Middle Irish is the name given by historical philologists to the Goidelic language spoken in Ireland, Scotland and the Isle of Man from the 10th to 12th centuries; it is therefore a contemporary of late Old English and early Middle English.[1][2] The modern Goidelic languages, Irish, Scottish Gaelic, and Manx, are all descendants of Middle Irish.

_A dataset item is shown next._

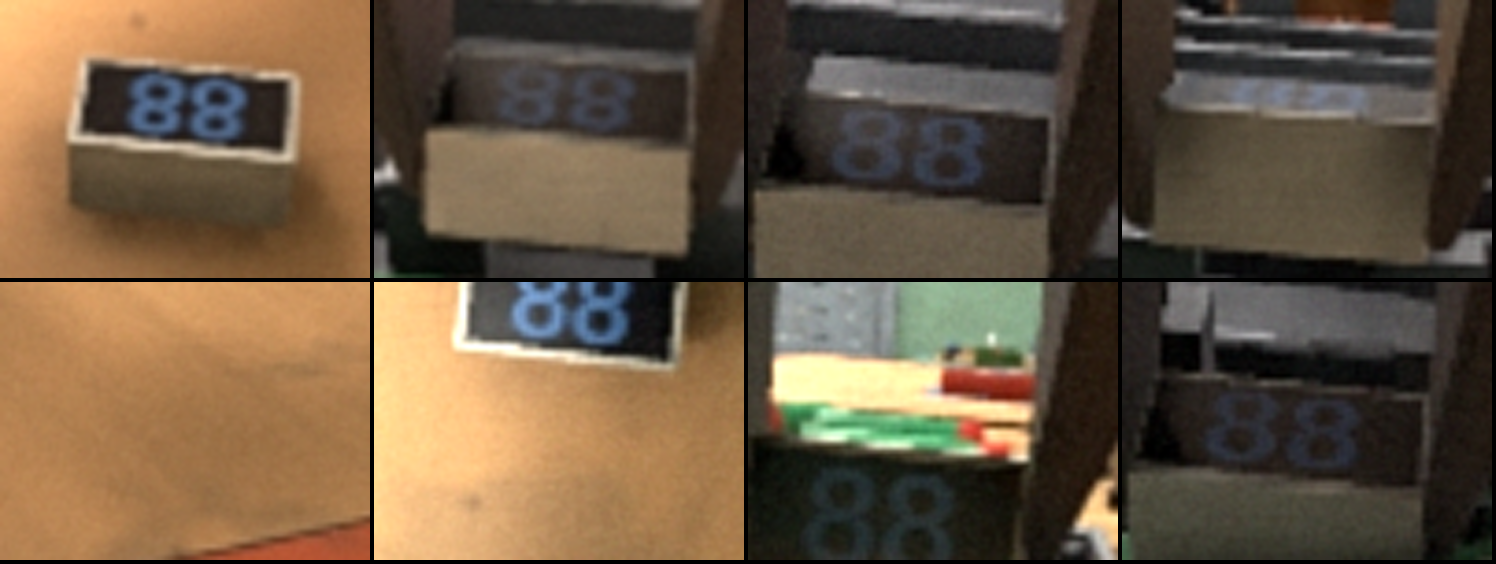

At its height, Middle Irish was spoken throughout Ireland, Scotland and the Isle of Man; from Munster to the North Sea island of Inchcolm. Its geographical range made it the most widespread of all Insular languages before the late 12th century, when Middle English began to make inroads into Ireland, and many of the Celtic regions of northern and western Britain.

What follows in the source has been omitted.